La France est le pays qui a renvoyé le plus de personnes – plus de 3 000 – sur plus de 25 000 migrants expulsés hors de l’UE au deuxième trimestre 2024. Mais le nombre de personnes sommées de partir est en réalité bien plus élevé que cela.
Le nombre de migrants sommés de quitter l’UE a diminué – il est de 10 % inférieur à celui d’il y a un an – mais un écart énorme demeure entre ceux qui reçoivent l’ordre de quitter et ceux qui finissent par être rapatriés.
Selon les dernières données d’Eurostat, sur 96 115 citoyens non européens qui ont reçu l’ordre de quitter l’UE entre mai et août 2024, moins d’un tiers (25 285) ont effectivement quitté le bloc.
Cet écart semble toutefois se réduire, puisque le nombre de personnes renvoyées vers des pays tiers a augmenté de 21,3 % par rapport au même trimestre de 2023.
Quel pays expulse le plus de migrants vers des pays tiers ?
Au deuxième trimestre 2024, la France a procédé au plus grand nombre d’expulsions de migrants dans l’UE (3 870), suivie par l’Allemagne (3 710) et la Suède (3 185).
La France a également enregistré le plus grand nombre d’ordres de rapatriement émis (31 195), suivie par l’Allemagne (12 885) et la Grèce (6 555).
Les Algériens et les Marocains sont les plus grandes nationalités ayant reçu l’ordre de quitter le territoire de l’UE au deuxième trimestre 2024, représentant 7% du total, suivis par les Turcs et les Syriens (chacun avec 6%).
Toutefois, parmi ceux qui ont effectivement quitté l’UE, les nationalités les plus importantes sont les Géorgiens (10 %), suivis des Albanais (8 %) et des Turcs (7 %).
Des milliers de migrants coincés dans le vide bureaucratique
Alors, comment expliquer cet énorme écart entre les ordres de rapatriement et les rapatriements effectivement effectués ?
Tout d’abord, cela ne signifie pas que des dizaines de milliers de migrants se cachent sur le sol européen, estiment les experts.
« Les mesures d’éloignement peuvent être suspendues dans plusieurs cas », a déclaré Sergio Carrera, chercheur principal au Centre d’études politiques européennes.

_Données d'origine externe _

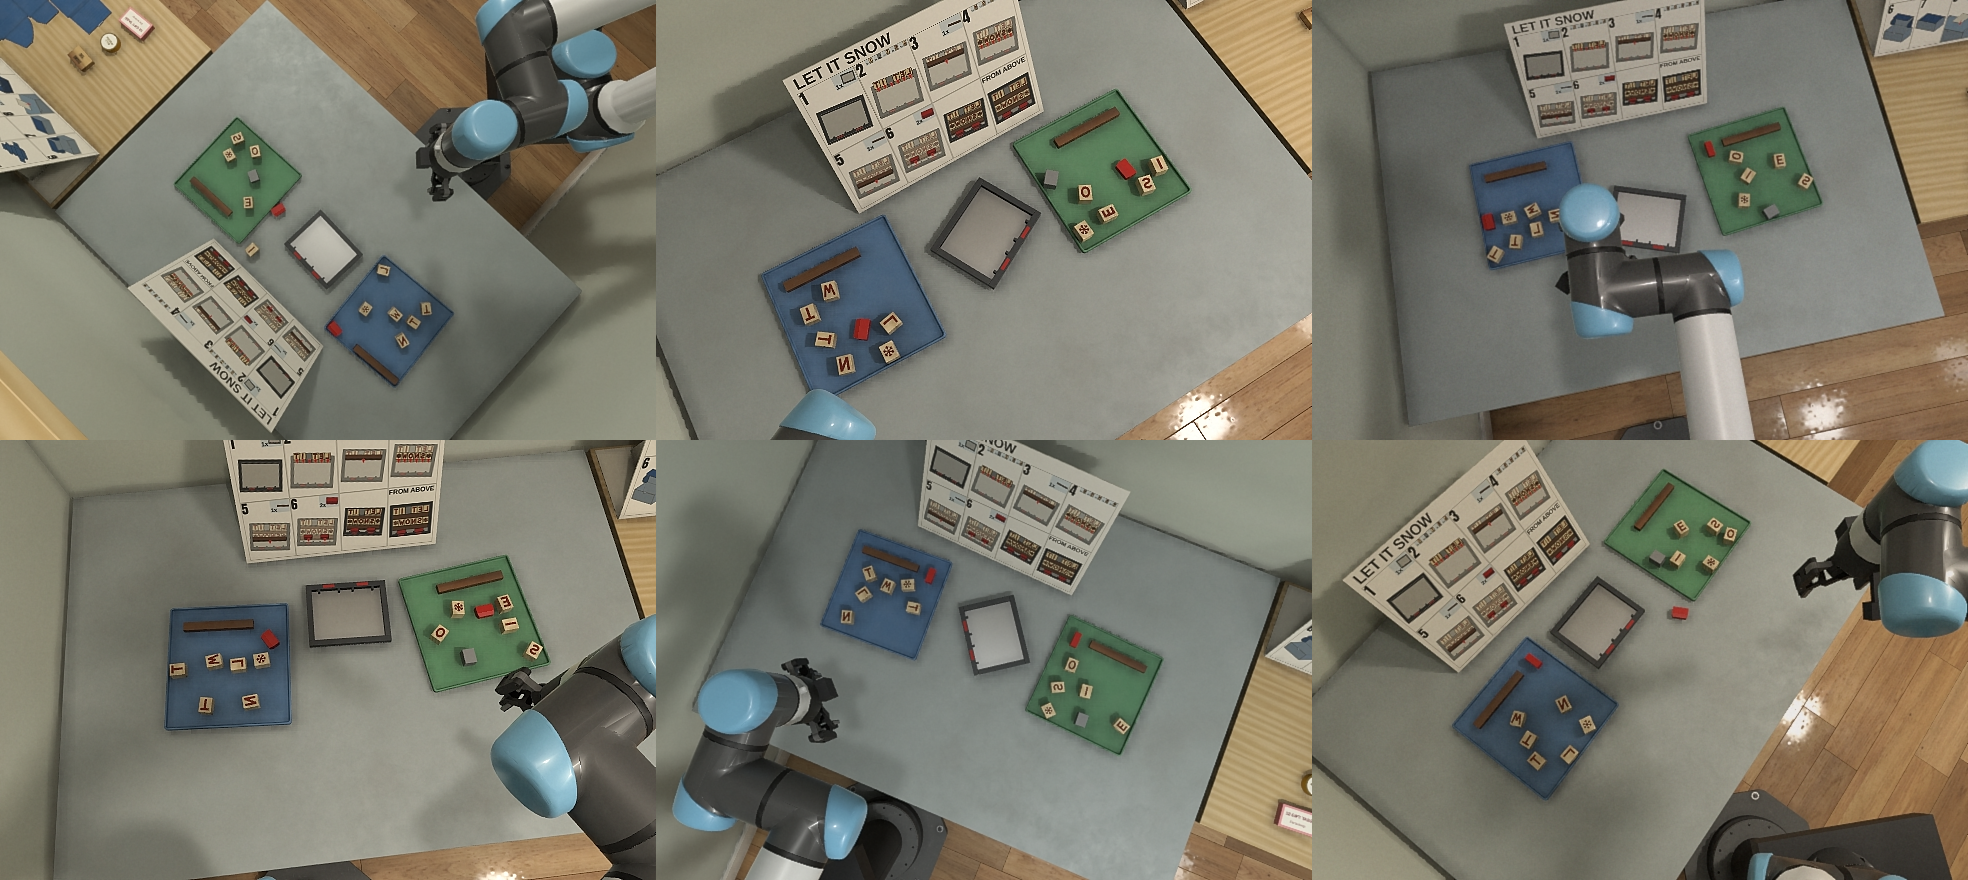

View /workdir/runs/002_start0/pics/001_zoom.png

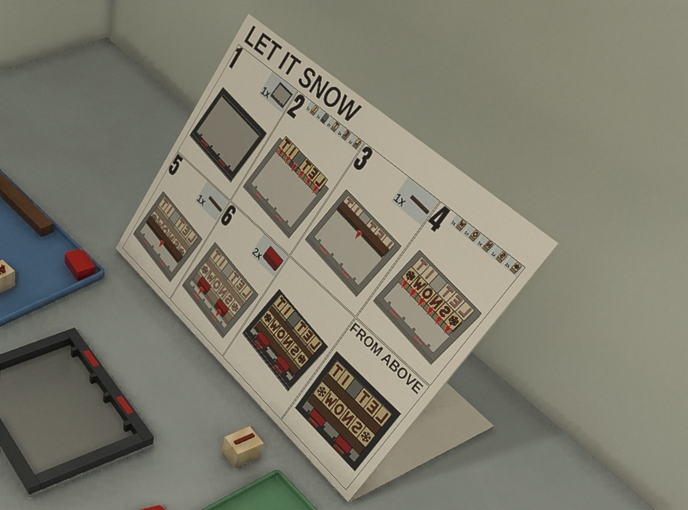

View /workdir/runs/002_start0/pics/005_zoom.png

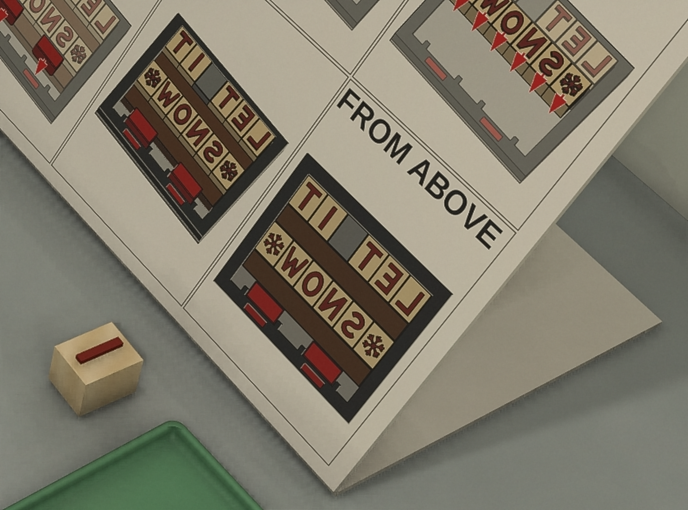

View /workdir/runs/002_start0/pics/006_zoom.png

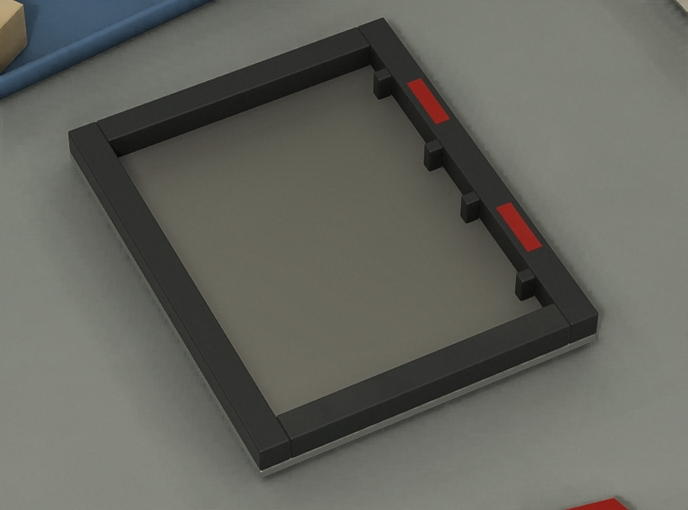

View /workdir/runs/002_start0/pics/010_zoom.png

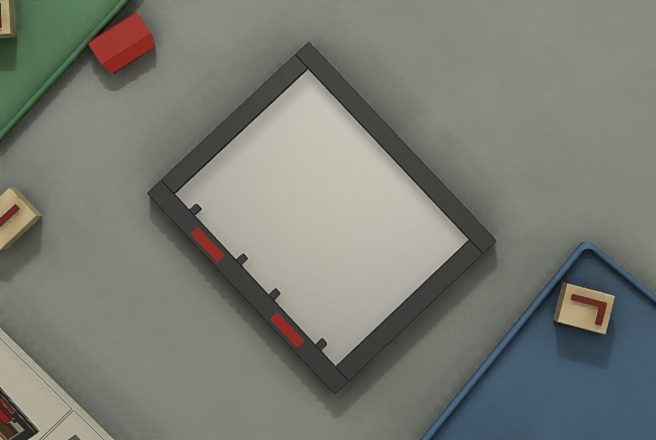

« Certaines personnes ne peuvent pas être expulsées en raison d’obstacles techniques ou pratiques, par exemple en raison de problèmes de santé, ou si le pays d’origine ne peut être identifié, ou dans le cas de victimes de la traite des êtres humains, ou dans le cas de mineurs non accompagnés », a-t-il déclaré. ajouté.
« La directive européenne sur le rapatriement, dans sa forme actuelle, n’harmonise pas ces procédures. La manière dont les autorités traitent ces questions est parfois complètement différente, non seulement d’un État à l’autre, mais aussi d’une région à l’autre. »
Carrera estime que cela rend difficile la décomposition du phénomène de rapatriement en chiffres plus précis et la garantie de la légalité de ces procédures.
« Il y a une énorme hétérogénéité et un manque de transparence et de responsabilité. Les frontières entre les obligations et les choses facultatives sont très floues. »
L’UE tente de combler ce vide en finançant un nouveau projet appelé « More », qui vise à examiner d’un œil critique les politiques de retour et de réadmission de l’UE et du Royaume-Uni.
« Dans ce projet, nous remettrons en question la notion d’efficacité des politiques de retour de l’UE telles qu’elles existent actuellement », a déclaré Carrera, « car toute politique de retour doit respecter les droits fondamentaux ».